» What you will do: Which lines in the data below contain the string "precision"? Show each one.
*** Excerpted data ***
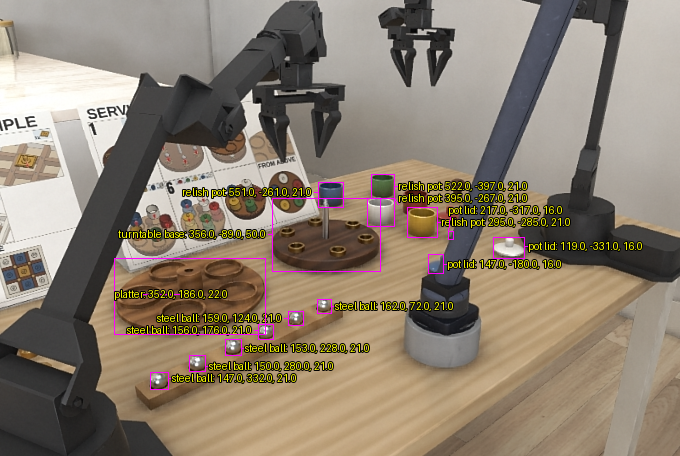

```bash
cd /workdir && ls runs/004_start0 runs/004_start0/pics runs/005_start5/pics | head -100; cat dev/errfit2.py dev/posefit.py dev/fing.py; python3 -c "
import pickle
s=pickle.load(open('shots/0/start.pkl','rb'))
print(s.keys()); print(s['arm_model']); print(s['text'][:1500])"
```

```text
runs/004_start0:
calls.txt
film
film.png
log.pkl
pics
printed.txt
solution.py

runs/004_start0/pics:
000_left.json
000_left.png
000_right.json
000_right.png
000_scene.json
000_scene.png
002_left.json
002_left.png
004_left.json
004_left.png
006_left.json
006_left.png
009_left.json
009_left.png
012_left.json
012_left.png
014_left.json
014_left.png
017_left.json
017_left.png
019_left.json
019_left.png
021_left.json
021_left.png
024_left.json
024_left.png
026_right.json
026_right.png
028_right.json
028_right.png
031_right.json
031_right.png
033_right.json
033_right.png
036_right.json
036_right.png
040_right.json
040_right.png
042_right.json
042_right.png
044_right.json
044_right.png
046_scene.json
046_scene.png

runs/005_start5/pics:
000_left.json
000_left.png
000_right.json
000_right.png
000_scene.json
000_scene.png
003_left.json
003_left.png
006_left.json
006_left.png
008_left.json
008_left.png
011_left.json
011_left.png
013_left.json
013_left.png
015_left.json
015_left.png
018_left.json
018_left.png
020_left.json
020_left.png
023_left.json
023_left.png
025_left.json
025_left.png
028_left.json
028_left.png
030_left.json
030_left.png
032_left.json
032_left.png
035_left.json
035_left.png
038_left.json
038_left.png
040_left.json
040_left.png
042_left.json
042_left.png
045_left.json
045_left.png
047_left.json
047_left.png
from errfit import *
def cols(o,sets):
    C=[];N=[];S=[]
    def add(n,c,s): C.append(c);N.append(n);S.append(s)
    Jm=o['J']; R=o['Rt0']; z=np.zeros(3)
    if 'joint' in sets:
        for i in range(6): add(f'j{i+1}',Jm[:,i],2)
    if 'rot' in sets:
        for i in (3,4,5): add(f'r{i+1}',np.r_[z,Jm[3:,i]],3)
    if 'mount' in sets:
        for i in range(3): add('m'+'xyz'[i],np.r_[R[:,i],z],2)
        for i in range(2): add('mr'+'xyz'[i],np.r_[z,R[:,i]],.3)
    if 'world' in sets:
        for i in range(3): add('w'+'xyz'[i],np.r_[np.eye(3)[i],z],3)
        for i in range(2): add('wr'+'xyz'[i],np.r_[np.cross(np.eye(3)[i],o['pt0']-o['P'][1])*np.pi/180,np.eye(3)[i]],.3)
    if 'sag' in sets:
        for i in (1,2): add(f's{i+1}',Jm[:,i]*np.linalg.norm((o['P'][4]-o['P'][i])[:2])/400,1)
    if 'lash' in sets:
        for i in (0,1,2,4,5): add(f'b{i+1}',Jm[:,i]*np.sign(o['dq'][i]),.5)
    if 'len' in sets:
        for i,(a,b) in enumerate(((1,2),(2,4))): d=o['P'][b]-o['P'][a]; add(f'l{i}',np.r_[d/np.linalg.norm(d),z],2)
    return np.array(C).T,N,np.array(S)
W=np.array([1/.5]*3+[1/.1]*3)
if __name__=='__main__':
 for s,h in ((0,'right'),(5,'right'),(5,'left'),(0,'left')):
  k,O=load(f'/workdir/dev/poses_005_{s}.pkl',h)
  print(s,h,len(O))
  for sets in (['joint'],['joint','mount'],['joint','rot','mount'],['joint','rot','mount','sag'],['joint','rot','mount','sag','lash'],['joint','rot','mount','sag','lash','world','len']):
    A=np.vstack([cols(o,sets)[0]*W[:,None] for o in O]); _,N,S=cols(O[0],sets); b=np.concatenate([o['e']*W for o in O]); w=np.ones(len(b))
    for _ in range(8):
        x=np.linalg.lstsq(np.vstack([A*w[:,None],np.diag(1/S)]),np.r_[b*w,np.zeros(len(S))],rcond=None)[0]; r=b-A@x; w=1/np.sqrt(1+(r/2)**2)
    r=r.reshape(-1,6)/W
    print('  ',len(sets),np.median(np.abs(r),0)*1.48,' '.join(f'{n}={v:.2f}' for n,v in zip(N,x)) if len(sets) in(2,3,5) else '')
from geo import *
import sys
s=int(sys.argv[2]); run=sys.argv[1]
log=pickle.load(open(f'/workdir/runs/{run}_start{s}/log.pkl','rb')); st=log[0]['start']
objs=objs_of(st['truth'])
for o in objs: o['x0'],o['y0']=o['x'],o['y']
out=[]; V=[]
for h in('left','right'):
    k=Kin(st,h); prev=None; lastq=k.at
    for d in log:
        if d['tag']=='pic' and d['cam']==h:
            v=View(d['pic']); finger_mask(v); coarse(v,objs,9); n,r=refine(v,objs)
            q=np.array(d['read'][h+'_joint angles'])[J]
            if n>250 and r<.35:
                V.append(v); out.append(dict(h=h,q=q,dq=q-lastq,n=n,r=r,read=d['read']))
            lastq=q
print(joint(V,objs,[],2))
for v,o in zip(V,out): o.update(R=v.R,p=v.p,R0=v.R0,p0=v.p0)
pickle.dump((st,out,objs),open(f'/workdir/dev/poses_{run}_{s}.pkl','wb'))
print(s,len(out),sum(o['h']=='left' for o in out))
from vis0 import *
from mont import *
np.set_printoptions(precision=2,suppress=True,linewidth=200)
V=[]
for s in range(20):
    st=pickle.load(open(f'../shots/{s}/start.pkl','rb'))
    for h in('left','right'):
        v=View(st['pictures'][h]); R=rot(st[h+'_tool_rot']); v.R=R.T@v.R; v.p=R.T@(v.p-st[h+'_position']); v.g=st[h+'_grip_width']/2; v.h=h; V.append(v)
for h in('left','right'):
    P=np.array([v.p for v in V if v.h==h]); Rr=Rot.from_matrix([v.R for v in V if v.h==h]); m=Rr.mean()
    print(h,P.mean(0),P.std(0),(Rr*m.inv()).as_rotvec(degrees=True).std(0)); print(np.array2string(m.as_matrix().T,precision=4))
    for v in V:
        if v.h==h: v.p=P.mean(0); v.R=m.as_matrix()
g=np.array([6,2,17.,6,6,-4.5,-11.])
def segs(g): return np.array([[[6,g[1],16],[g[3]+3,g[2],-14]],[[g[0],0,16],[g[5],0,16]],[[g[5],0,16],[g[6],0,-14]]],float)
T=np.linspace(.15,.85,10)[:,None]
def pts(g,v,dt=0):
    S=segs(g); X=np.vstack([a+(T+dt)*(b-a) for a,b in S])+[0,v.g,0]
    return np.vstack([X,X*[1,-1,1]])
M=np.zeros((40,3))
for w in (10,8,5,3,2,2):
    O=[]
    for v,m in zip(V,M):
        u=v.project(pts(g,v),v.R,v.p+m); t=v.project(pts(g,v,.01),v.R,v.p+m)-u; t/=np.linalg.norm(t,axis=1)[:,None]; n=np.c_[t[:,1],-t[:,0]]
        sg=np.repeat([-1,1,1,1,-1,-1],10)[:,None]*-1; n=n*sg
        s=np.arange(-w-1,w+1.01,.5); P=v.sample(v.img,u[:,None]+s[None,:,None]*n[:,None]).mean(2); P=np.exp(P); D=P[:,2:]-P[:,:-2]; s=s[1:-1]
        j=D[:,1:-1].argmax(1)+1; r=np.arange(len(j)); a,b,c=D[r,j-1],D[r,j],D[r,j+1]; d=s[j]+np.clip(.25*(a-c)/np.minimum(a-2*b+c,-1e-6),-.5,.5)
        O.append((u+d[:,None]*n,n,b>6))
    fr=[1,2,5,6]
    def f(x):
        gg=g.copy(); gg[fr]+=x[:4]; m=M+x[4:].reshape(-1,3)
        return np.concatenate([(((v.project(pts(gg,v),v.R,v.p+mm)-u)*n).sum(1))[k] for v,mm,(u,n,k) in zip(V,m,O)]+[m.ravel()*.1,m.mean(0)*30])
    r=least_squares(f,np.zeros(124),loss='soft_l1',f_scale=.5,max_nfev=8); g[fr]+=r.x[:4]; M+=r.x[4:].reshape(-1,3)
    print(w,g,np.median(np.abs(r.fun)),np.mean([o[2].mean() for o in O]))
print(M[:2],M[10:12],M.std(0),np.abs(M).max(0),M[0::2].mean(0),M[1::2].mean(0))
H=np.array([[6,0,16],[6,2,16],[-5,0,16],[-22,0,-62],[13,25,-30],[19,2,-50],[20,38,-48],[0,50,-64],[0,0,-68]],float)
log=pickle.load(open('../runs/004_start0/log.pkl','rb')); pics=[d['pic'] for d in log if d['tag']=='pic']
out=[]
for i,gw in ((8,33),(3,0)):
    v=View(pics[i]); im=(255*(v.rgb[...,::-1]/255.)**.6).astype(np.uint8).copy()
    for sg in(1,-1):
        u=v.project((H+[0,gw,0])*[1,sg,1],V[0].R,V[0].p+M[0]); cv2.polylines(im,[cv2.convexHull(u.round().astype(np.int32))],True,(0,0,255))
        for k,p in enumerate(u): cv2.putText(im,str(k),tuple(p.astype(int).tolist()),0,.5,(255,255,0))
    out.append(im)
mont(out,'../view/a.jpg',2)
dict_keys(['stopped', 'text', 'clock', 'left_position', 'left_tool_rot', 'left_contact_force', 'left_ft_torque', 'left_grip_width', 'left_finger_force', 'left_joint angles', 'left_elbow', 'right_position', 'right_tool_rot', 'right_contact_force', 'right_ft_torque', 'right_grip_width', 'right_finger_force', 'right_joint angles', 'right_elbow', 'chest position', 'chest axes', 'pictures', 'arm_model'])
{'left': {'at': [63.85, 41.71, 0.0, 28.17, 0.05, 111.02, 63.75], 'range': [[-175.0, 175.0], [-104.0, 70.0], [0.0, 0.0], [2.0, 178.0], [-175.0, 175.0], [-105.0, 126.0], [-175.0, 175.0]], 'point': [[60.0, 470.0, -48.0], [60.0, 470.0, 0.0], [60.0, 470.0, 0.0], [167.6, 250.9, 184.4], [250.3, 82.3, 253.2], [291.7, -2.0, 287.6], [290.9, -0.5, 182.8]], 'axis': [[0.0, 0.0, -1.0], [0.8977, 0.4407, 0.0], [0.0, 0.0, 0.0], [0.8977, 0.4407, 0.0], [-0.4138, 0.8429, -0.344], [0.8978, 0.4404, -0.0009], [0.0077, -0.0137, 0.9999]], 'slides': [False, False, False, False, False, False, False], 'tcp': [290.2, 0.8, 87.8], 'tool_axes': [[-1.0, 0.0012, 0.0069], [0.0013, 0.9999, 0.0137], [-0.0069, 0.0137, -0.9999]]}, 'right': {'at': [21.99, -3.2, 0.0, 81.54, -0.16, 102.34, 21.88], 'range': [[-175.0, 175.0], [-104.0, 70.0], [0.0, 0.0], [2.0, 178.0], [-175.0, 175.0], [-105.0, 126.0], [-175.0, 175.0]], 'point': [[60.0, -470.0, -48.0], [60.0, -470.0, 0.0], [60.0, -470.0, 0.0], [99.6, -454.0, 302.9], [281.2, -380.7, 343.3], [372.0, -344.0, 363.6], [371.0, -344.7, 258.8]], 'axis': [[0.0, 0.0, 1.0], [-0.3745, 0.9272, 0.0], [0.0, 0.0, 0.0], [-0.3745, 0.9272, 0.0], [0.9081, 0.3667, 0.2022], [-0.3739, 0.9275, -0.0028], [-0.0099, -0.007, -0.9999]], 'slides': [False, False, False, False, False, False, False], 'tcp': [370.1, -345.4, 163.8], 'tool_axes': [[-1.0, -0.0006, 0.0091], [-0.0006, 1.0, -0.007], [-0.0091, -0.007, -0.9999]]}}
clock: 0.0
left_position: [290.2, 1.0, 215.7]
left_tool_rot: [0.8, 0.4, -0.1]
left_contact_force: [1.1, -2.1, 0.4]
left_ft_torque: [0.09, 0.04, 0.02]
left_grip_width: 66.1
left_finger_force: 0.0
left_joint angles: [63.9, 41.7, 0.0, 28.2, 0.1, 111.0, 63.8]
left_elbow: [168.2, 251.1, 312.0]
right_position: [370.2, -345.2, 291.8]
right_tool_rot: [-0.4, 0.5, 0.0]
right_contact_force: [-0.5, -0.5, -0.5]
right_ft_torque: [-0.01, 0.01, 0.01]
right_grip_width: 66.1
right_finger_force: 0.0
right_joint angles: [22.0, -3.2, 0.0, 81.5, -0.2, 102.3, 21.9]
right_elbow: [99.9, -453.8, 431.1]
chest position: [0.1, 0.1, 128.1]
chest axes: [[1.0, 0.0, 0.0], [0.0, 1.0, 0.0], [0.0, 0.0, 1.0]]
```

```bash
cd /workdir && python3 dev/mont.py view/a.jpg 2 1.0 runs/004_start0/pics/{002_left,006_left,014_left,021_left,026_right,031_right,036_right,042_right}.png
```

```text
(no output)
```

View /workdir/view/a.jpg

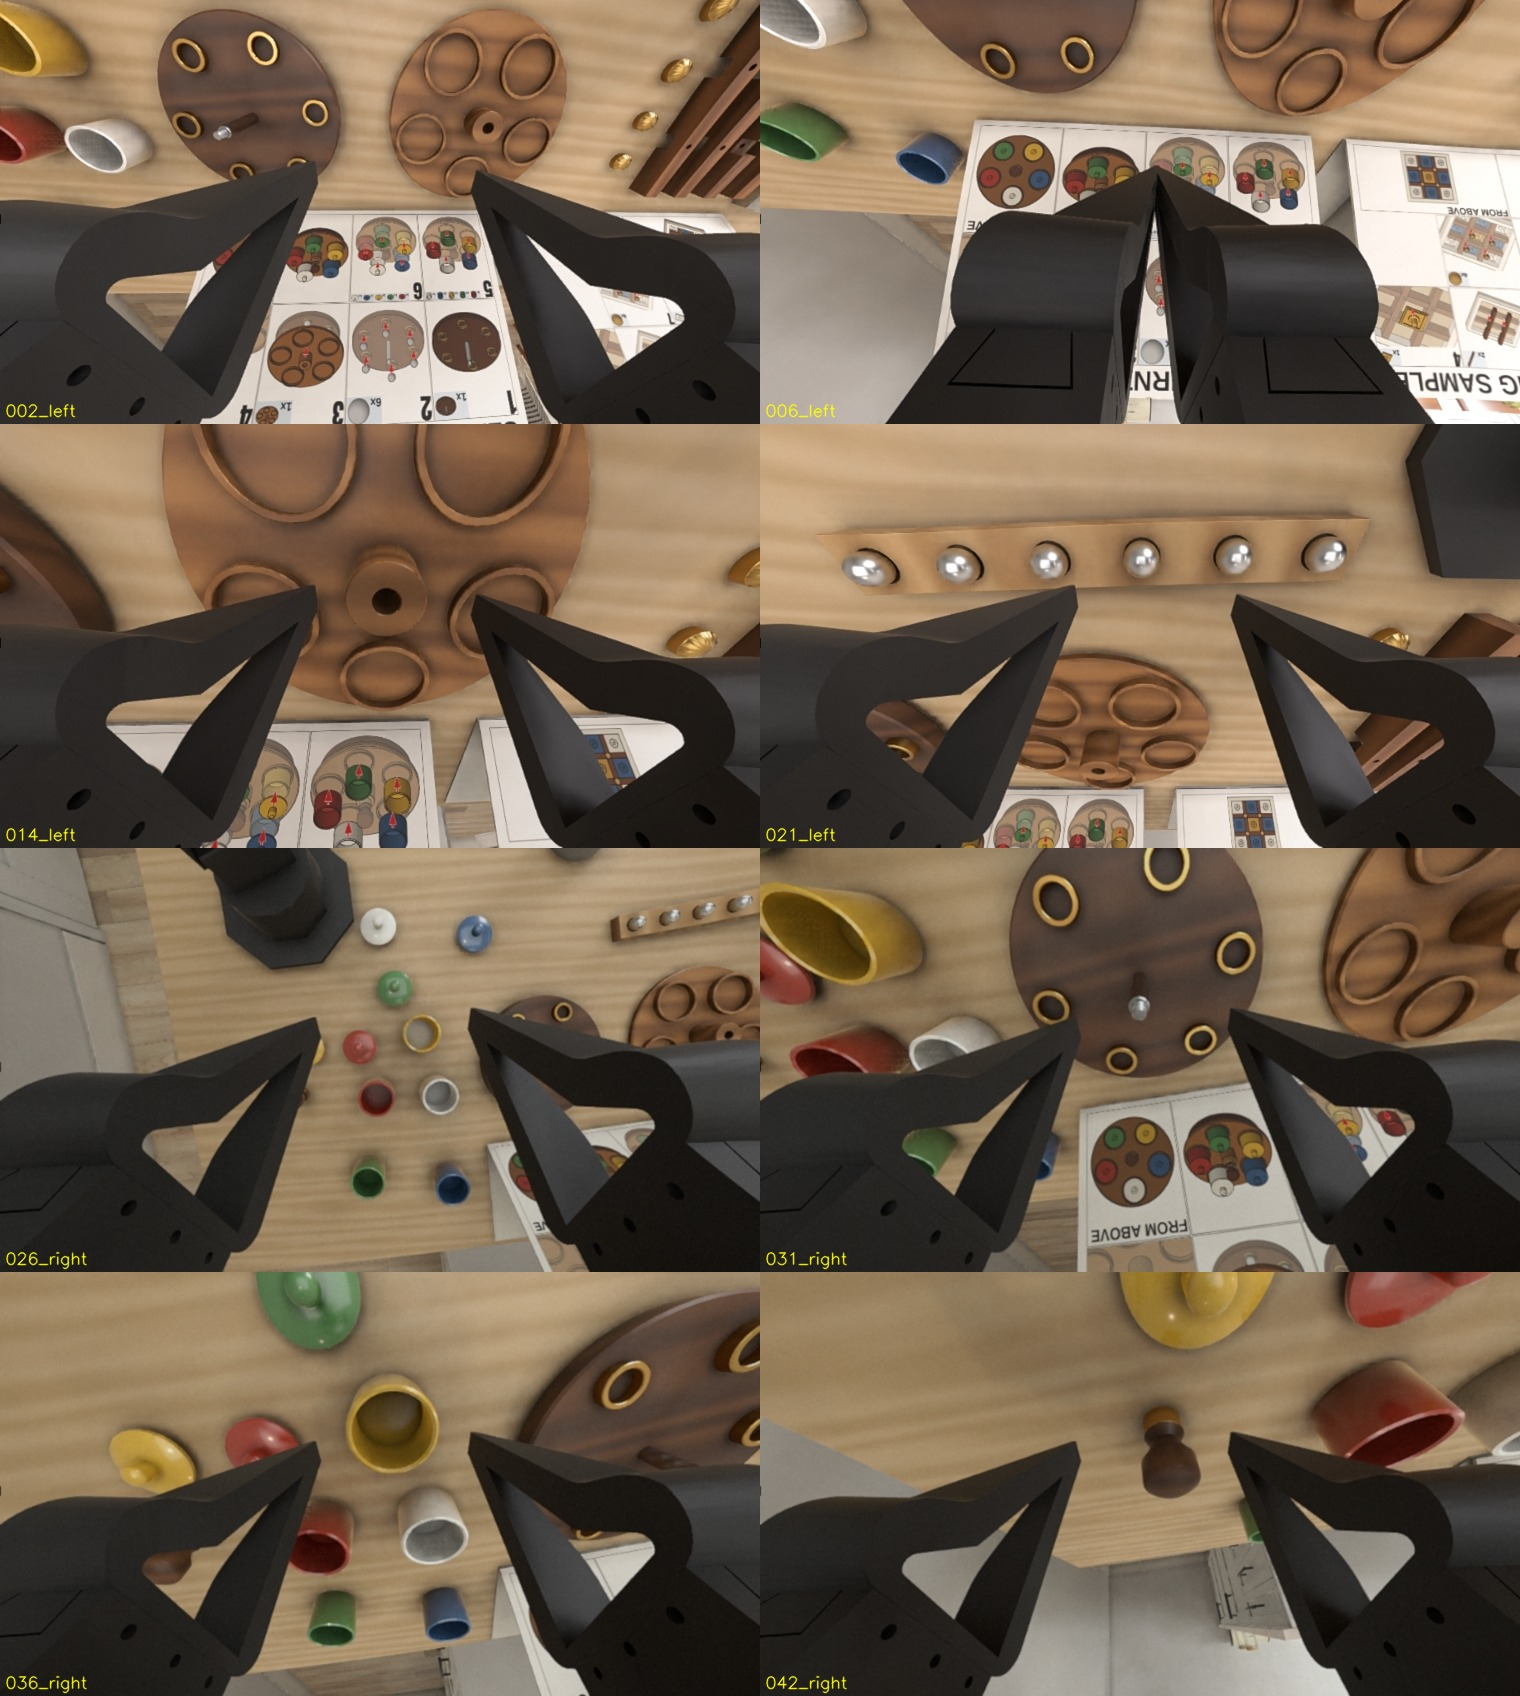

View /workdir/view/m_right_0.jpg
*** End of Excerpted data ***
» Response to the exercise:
np.set_printoptions(precision=2,suppress=True,linewidth=200)
    print(h,P.mean(0),P.std(0),(Rr*m.inv()).as_rotvec(degrees=True).std(0)); print(np.array2string(m.as_matrix().T,precision=4))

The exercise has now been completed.